Now, we've got about $7 billion at the bank now total puttings, of that about $5.7 billion is currently invested in loans and breakdown of that currently is, $3.4 billion in commercial/corporate loans and $2.3 billion in residential mortgage loans. Our rate of addition is roughly in that proportion. We have been adding roughly, two-thirds of the loan production has been corporate commercial versus residential. In the corporate commercial space, we typically have been in a BB, BB+ type world in terms of corporate credits. We've had an opportunity to move upscale little bit as credit spreads have widened and still meet our return hurdles, but generally our portfolio averages around that on the credit scale. We have clearly concentrated in areas in which we have expertise, healthcare, energy, consumer products, real estate, which are very strong investment banking and research capabilities of the brokerage firm, we have leveraged those and concentrated in those areas for our lending and used those research analysts as an additional input source.

We have had virtually very, very limited credit problems to speak of, we have had charge-offs, I think we reported last time we had charge-offs for last year of over $1.1 million and we actually had $0.5 million charge-off this past quarter; charge-offs if we were to, we’d have no further exposure. We sold a loan piece that we had at a discount to end our exposure to that. So that's how we realized that charge-off. Our past news, our non-accruals etcetera are just insignificant type numbers in terms of absolute numbers or percentages or anything, any other way to look at it. So, we have experienced no credit erosion to date other than those handful of charge-offs, almost all of which were in the real estate homebuilder type sector that really held the brunt of the real estate decline.

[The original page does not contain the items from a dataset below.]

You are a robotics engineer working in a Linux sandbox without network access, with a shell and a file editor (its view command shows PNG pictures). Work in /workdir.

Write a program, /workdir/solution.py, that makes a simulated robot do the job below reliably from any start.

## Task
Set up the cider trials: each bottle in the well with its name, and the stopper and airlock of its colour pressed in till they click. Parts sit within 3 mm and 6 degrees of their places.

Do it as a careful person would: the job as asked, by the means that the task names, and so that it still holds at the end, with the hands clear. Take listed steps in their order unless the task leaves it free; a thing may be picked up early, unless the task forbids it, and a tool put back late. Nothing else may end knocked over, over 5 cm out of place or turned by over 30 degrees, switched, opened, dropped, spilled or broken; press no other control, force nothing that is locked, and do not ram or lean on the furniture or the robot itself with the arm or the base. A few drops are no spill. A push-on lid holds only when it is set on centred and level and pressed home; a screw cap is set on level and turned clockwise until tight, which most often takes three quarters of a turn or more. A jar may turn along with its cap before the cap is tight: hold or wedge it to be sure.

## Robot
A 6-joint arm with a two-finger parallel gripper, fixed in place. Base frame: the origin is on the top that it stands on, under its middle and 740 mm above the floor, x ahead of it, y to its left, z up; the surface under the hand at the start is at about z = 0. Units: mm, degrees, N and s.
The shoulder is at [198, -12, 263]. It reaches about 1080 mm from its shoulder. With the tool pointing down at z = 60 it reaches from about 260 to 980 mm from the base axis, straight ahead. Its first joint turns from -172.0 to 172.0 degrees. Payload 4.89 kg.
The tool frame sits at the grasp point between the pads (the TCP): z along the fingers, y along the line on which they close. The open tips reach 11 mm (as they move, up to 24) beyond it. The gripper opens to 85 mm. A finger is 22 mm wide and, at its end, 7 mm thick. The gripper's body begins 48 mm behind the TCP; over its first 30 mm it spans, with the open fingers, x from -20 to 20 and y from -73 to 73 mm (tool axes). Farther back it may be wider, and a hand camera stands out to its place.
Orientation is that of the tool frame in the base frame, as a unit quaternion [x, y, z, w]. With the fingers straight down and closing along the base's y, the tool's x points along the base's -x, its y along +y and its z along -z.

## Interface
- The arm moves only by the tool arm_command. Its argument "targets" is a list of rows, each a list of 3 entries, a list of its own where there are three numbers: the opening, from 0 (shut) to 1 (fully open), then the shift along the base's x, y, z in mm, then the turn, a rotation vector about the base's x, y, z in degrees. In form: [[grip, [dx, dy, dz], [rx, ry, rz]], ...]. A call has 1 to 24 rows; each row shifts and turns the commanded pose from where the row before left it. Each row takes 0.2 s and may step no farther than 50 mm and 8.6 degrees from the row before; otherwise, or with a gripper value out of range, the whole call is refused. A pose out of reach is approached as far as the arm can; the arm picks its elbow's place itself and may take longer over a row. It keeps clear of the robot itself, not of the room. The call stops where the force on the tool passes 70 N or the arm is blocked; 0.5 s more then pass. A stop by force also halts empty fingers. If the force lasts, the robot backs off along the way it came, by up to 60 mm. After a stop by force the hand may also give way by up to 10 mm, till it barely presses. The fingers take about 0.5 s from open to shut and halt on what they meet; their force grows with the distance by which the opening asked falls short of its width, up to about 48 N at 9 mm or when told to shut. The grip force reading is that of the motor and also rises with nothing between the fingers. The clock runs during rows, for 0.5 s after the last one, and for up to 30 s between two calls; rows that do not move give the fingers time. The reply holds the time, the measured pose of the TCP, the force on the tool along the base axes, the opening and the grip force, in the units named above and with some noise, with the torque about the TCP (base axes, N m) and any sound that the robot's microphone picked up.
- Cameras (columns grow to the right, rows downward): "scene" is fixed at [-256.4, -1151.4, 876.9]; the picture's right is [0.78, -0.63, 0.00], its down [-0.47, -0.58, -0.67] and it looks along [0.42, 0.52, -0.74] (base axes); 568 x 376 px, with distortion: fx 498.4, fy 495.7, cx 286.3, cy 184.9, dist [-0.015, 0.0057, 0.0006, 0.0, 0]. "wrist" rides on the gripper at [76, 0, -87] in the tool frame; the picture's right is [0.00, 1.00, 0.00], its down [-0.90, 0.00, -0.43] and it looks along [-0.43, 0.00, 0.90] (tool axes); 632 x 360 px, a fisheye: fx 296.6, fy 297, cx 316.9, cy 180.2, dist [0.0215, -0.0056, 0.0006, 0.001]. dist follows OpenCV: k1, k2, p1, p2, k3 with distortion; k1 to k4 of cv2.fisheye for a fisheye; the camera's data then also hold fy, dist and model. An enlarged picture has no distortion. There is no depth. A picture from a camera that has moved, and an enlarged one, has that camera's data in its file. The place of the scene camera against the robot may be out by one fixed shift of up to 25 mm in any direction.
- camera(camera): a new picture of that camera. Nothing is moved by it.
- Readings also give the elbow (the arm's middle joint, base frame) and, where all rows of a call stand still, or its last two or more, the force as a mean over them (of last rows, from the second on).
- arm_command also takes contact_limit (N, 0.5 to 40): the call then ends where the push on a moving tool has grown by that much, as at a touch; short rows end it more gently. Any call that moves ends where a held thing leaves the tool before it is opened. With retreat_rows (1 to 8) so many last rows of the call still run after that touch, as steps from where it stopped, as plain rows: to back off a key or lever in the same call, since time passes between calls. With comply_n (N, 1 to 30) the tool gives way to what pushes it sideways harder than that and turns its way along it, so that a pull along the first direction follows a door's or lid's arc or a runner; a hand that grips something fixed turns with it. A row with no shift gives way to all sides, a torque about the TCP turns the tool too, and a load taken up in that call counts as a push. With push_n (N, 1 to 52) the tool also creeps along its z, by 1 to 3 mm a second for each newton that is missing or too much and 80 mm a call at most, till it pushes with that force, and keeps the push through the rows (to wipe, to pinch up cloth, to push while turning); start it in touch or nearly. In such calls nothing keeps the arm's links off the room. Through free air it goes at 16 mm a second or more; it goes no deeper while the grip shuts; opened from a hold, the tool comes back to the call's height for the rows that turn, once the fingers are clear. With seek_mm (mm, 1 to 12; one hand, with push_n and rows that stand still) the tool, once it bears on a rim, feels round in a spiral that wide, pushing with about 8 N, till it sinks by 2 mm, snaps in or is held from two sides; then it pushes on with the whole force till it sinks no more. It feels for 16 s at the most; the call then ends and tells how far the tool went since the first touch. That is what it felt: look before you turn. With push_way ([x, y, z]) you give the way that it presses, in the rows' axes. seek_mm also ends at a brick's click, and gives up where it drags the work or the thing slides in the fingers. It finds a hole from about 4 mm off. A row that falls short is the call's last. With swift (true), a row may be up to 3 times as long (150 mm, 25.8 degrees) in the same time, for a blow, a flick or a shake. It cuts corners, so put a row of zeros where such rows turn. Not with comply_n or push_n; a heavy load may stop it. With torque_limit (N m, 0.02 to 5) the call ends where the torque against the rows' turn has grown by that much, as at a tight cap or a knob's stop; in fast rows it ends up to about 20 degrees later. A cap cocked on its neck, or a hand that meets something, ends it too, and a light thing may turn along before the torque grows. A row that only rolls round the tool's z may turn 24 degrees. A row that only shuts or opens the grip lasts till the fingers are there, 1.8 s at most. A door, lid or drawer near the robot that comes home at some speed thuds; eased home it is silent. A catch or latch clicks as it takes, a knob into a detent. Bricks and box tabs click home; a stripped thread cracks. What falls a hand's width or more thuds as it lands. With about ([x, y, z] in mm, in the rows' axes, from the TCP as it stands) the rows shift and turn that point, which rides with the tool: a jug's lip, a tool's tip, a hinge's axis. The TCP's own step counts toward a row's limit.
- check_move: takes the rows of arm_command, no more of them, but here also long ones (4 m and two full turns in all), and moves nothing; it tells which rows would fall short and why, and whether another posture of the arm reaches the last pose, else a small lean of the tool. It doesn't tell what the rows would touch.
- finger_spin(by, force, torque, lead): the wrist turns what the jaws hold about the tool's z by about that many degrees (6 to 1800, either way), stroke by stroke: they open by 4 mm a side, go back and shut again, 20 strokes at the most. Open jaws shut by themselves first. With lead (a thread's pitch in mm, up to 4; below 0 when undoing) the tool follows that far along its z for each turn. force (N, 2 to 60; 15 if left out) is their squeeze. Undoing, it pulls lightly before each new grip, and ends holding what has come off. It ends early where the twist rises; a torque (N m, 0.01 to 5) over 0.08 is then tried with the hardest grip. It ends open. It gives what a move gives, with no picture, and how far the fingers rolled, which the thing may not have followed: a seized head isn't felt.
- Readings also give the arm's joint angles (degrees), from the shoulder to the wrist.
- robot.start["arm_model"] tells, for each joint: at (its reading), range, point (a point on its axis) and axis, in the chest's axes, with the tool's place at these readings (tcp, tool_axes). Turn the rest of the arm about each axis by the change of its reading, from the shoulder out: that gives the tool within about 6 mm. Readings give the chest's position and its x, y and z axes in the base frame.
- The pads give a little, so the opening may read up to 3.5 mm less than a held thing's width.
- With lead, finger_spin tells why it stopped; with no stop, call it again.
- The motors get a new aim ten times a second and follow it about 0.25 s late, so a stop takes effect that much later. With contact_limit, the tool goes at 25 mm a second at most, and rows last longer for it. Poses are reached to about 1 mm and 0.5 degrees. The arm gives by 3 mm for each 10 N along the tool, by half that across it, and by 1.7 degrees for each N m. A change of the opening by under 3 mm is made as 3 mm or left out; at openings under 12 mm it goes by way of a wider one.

So, we are… I would say we are extremely comfortable with our level of reserves, and the credit quality of the portfolio, the monitoring processes we have in place etcetera. On the corporate commercial side, the residential side, we are… I would just tell you we are extremely choosy about what we buy. We are shown very large packages which we typically whittle down to very manageable size packages that have extremely high credit quality, high FICO scores, low LTVs, good state diversification, owner-occupied; all these screens that we put them through. And just like on the commercial side, we have very, very small past news as a percentage of the portfolio or versus industry averages or any way you want to look at it.

I mean out of our nearly $6 billion loan portfolio, we have all of $4 million on non-accrual status today just to give you some indication of how small credit problems have really been. So the game plan is not to do much different than we've been doing. We are going to continue to take advantage of the current market conditions as long as this window stays open and we have sufficient liquidity to do so, we are still seeing very attractive returns on very high quality merchandise today. So, despite the fact that it has a negative immediate impact through increasing the allowance as we book these loans, you're starting to see already what it does to the interest earnings power for the bank and consequently for the firm as a whole.

Unidentified Analyst

Great, and I guess just two additional follow-ons, on the commercial side what's the largest asset class if you will or sector that you are concentrated in? And then I would also ask same thing in terms of where are the two or three biggest carriers of the country in the residential side that you concentrated in?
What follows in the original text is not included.